BOS often occurs after 3 months past transplantation. According to the literature, several risk factors are associated with the development of BOS such as older age of recipient, AFO prior to HSCT, early respiratory viral infection, busulfan-based conditioning regimen, methotrexate-based GVHD prophylaxis and cGVHD and so on [18-20]. Among them the most important association with BOS is the presence of cGVHD . BOS is thought (although has not been proved) to be caused by cGVHD, in which the host lung epithelium activates donor cytotoxic T lymphocytes which target the bronchioles of the recipient and mount chronic rejection responses against lung allo-antigens [3,7]. Furthermore BOS is typically accompanied by allo-immune manifestations in other organs, for example, liver, eyes, or skin [3,22]. Ditschkows et al.  found that the depletion of T cells in grants to prevent GVHD before transplantation could avoid the appearance of BOS supporting the hypothesis that BOS is a manifestation of cGVHD in the lung.

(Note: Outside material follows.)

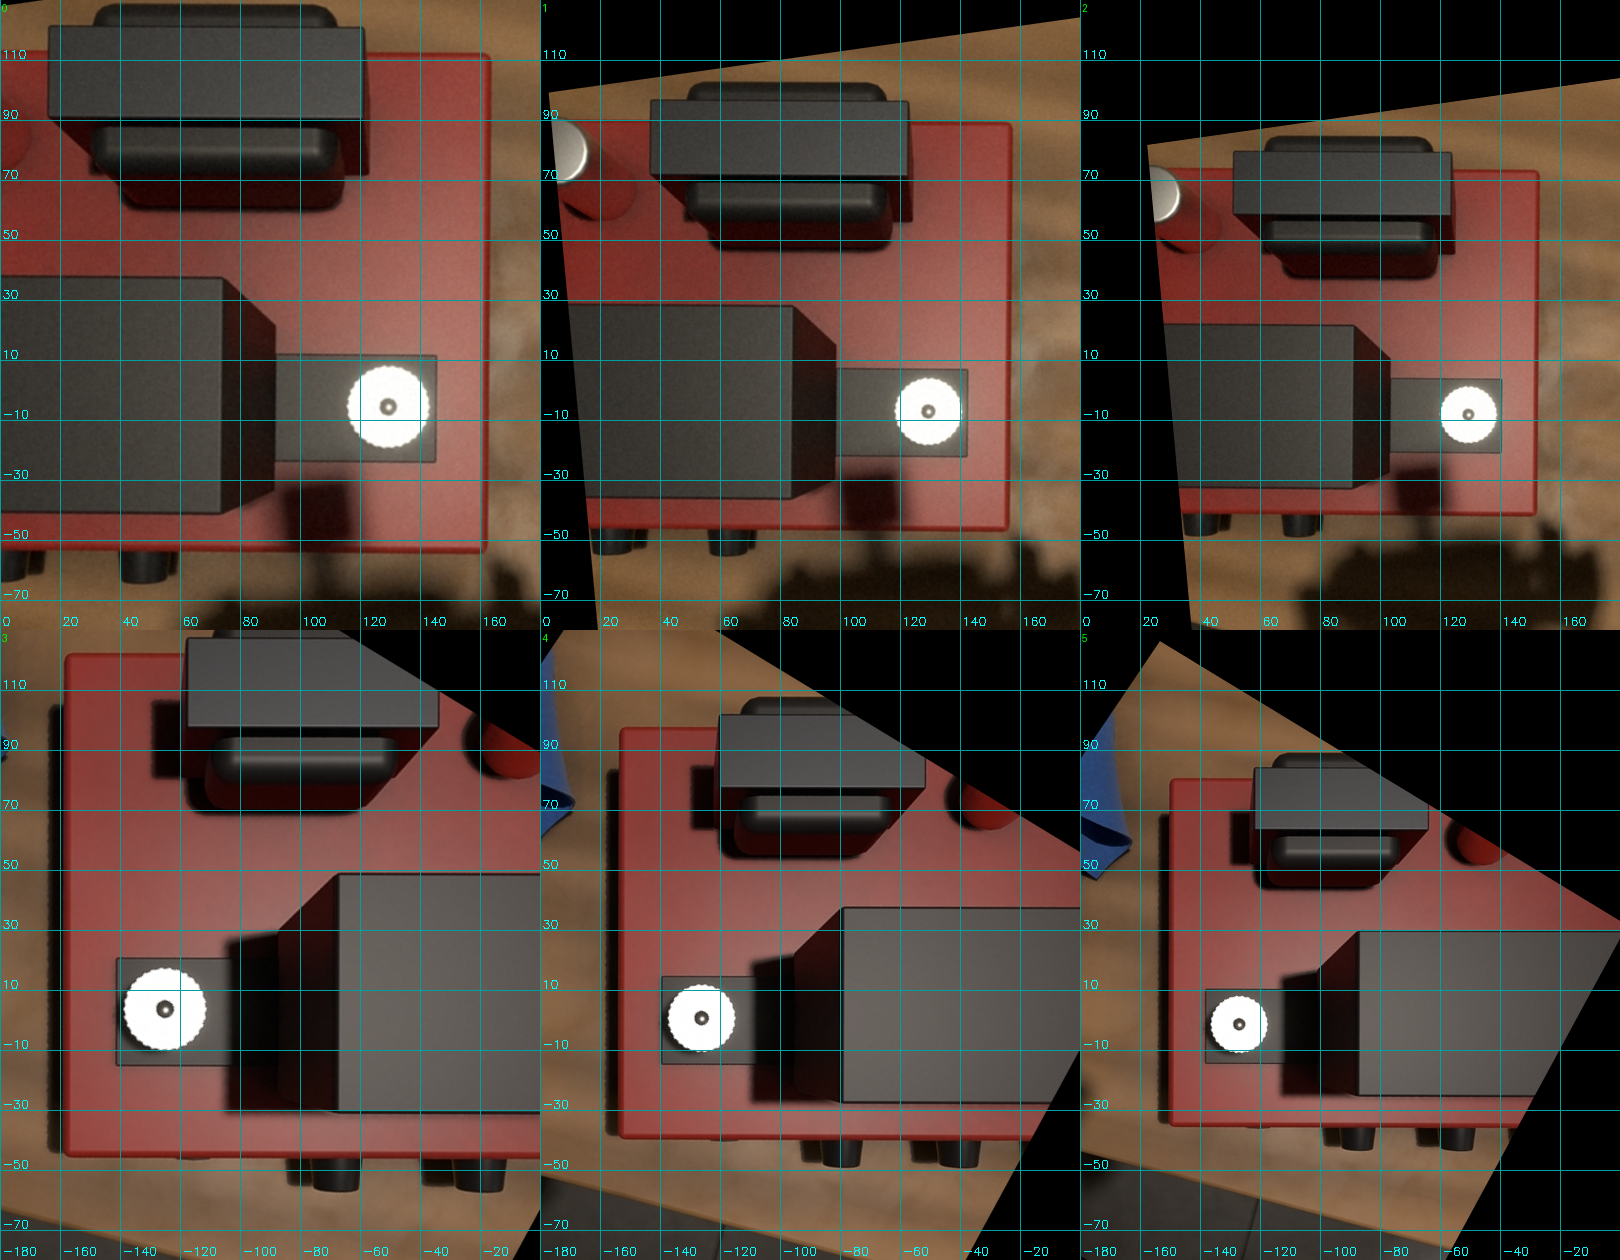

The treatment of BOS faces lots of challenges. Despite aggressive immunosuppressive therapy, fewer patients had complete resolution of disease. In addition, despite a long course the eventual outcome for these patients is unsatisfactory [16,24]. This present a new question that novel therapies are essential. Recently more and more studies have suggest that MSCs have unique roles in immune suppression by inhibiting T cells proliferation [25,26]. Numerous clinical trials using MSCs to prevent and treat GVHD have been carried on world-widely , moreover MSCs are thought to suppress acute and chronic GVHD without damaging the graft-versus-leukemia effects thus representing a novel treatment for GVHD [27,28]. But the molecular mechanisms by which MSC suppress immune responses in vivo and in vitro are poorly understood. In addition, in vivo in humans, autologous and allogeneic MSC are safe to infuse with no acute adverse events and no longterm MSC associated adverse events [27,28]. Our case successfully demonstrated that the infusion of MSCs could significantly improve the symptoms of the patient associated with conventional treatment thus some patients with BOS after HSCT may benefit from MSC therapy in the future and MSCs might become one additional option for the treatment of BOS.
The authors declare no conflict of interest.